The physics lab of Ferris Professor Michael Naughton. (Photo by Gary Wayne Gilbert)

Boston College has received another affirmation of its growing strength among the nation’s best research universities with the announcement that it has been elevated to an 'R1' institution—a designation assigned by the Carnegie Classification of Institutions of Higher Education to doctoral universities with the highest levels of research activity.

Boston College is now one of only 115 universities in the “highest research activity” classification, and was one of only 15 universities to move into the top echelon this year.  

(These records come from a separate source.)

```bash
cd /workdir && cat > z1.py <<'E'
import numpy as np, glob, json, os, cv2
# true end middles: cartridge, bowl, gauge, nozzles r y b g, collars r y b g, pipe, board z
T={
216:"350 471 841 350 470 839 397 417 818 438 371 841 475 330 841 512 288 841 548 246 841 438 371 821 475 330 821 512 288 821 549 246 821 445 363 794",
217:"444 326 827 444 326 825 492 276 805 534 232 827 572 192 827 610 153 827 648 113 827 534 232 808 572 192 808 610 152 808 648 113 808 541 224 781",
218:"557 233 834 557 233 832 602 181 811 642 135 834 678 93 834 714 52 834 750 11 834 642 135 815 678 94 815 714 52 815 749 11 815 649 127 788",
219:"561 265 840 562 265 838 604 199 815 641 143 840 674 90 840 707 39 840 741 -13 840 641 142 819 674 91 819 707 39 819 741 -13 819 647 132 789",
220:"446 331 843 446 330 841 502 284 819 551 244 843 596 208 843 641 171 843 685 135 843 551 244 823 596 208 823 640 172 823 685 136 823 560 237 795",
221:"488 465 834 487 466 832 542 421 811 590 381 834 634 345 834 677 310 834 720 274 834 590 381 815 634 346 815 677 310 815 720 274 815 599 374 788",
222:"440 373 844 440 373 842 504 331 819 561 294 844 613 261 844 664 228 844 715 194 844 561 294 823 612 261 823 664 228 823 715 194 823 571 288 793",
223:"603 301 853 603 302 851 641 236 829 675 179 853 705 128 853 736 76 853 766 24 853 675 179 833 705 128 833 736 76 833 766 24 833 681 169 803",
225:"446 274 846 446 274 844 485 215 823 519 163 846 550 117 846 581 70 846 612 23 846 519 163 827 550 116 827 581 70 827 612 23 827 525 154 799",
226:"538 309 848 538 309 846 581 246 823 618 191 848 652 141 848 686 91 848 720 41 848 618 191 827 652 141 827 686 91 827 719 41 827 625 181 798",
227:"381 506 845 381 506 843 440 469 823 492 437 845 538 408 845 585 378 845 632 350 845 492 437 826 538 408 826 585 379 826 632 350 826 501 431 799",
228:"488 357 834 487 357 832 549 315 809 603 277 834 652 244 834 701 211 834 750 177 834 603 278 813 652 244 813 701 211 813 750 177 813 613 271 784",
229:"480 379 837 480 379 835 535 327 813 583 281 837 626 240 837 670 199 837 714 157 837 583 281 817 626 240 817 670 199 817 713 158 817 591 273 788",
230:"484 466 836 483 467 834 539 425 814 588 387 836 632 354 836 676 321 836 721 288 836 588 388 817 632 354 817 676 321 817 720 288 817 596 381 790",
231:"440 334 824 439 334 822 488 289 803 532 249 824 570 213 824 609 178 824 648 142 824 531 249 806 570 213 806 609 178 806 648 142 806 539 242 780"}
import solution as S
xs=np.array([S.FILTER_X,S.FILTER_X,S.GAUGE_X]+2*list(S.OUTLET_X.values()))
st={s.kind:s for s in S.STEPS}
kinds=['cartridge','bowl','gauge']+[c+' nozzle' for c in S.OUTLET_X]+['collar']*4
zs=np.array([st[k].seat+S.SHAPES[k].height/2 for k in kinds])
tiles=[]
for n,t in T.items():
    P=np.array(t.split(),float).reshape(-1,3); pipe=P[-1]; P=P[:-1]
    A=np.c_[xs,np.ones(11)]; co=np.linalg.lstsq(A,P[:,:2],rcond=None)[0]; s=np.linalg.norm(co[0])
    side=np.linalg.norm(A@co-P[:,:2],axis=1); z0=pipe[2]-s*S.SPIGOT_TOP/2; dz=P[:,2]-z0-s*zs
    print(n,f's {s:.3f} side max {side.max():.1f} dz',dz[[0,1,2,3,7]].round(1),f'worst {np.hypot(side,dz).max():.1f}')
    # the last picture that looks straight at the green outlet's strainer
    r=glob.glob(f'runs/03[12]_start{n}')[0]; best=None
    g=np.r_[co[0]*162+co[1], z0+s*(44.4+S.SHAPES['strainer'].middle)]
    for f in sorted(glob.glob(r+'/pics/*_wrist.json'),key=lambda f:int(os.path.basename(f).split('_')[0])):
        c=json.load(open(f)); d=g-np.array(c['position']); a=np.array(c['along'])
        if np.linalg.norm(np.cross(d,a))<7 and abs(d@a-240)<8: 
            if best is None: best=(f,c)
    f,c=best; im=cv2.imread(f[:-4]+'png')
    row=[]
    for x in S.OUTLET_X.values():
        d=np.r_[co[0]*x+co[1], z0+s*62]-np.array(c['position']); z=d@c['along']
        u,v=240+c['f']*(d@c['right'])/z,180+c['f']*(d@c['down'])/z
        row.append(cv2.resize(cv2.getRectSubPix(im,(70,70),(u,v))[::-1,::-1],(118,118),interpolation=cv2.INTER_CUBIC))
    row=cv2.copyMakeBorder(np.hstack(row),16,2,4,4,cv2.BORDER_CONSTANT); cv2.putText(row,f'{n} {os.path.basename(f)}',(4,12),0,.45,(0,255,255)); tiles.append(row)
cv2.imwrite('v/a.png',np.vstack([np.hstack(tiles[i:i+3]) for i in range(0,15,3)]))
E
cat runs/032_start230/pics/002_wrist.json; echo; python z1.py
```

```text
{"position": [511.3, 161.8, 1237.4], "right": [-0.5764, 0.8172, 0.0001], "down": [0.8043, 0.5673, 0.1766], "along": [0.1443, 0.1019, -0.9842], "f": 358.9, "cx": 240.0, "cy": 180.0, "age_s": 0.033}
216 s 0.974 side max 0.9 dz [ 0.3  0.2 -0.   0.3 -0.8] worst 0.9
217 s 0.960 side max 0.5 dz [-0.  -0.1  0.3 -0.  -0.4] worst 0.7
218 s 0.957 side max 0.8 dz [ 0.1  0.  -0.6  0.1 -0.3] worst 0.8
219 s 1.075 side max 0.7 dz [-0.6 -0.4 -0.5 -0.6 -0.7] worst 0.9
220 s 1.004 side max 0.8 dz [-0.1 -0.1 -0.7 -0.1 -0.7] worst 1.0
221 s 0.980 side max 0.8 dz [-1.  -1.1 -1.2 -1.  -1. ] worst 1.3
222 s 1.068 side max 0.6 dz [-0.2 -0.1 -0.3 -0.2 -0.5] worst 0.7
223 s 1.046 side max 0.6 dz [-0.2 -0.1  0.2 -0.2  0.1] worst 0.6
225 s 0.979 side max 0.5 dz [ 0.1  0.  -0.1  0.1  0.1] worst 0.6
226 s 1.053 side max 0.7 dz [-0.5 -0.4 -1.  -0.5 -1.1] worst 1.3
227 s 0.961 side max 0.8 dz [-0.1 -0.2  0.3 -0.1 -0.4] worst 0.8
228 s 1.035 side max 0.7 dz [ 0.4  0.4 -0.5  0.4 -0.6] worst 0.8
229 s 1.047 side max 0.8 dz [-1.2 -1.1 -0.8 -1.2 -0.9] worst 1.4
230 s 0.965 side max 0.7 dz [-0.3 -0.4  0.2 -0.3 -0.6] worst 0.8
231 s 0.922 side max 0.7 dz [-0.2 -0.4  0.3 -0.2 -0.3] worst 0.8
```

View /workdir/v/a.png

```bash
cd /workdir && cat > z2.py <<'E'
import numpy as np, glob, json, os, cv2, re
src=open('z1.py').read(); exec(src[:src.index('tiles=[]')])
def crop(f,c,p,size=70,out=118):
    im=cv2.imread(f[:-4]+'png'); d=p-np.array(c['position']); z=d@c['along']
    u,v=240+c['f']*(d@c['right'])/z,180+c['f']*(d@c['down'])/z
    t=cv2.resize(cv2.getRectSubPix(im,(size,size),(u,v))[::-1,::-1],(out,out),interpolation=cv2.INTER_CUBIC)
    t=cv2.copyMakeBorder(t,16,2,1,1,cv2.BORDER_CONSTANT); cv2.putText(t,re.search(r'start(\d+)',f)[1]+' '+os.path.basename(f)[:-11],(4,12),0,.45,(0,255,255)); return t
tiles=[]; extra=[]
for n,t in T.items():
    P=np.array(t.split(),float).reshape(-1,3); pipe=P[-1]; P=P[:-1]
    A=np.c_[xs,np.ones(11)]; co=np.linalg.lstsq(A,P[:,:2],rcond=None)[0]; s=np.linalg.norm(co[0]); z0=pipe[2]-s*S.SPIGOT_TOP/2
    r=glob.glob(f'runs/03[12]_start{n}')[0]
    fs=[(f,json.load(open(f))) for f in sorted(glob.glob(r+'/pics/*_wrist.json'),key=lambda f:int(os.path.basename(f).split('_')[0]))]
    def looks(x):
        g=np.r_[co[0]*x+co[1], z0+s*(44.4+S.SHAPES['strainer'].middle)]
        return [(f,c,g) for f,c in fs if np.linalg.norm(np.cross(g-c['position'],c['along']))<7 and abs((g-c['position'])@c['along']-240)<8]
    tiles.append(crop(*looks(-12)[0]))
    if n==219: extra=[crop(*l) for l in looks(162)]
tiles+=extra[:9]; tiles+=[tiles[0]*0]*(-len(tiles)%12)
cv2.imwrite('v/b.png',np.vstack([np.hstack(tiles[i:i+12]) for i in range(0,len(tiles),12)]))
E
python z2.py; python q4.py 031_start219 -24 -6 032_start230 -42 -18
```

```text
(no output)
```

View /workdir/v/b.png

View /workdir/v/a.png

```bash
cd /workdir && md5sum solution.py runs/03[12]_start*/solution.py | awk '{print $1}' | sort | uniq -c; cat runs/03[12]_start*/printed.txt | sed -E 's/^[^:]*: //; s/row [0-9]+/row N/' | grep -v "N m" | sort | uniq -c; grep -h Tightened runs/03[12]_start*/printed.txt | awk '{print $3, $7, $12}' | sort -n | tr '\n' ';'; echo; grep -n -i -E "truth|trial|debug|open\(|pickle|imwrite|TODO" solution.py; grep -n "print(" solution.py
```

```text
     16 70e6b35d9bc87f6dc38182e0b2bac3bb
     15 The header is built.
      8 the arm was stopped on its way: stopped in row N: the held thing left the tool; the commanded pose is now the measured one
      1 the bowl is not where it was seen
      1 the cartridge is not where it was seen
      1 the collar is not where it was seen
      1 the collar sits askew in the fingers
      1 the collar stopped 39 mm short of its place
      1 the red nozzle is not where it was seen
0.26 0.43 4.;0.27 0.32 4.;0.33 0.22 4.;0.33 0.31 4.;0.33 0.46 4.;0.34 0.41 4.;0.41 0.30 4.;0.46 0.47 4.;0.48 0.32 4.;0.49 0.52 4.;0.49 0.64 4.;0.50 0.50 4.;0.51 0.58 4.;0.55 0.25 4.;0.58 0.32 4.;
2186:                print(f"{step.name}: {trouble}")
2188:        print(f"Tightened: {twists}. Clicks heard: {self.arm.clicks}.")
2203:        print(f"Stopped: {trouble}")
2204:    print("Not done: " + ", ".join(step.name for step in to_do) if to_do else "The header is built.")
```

Derived from empirical data, the 2015 edition of the Carnegie report is the most comprehensive review of research prowess at more than 4,660 colleges and universities in the United States.

"This latest recognition of Boston College's place among the nation's leading research universities affirms the wisdom of the investments we've made over many years to strengthen our research enterprise and our graduate and professional programs,” said Provost and Dean of Faculties David Quigley. “We remain committed to research that seeks to make a difference across disciplines and around the globe."

“I believe the R1 designation reflects, in part, the investment that the University has made across the board to support faculty research/scholarship, as well as the caliber of many of our doctoral programs, the impact of research being carried out at BC, and the investments in infrastructure to support research,” said Tom Chiles, the DeLuca chair in biology and vice provost for research and academic planning.   

“However, if I were to point to one critical investment, it would have to be in our faculty, and not just in their productivity of scholarship, but in the quality of their innovative and high-impact research.  One needs only to look, for example, at the natural sciences and math, where our faculty are routinely being awarded prestigious fellowships and federal grants from the NIH and NSF.”  

Of the 108 institutions given the highest-level research designation in the previous Carnegie report issued in 2010, 100 remained in the R1 category in the 2015 edition, while 15 institutions moved from level 2 to level 1, and eight moved from level 1 to level 2. Joining Boston College in its rise this cycle were Northeastern, Clemson and Syracuse universities.  

 “If you’re in the group of 115, you’re clearly a significant player on the national research stage,” said West Virginia University President E. Gordon Gee, whose school rose in the classification this year.  “It helps recruit faculty. It helps retain faculty. It helps us to increase the quality of the student body.”

The Carnegie Commission on Higher Education developed the Carnegie Classification of colleges and universities in 1970 to support its program of research and policy analysis. First published in 1973, it subsequently has been updated in 1976, 1987, 1994, 2000, 2005 and 2010.

In 2014, the Carnegie Foundation for the Advancement of Teaching transferred responsibility for the project to IU Bloomington's Center for Postsecondary Research in the IU School of Education, which oversaw this classification.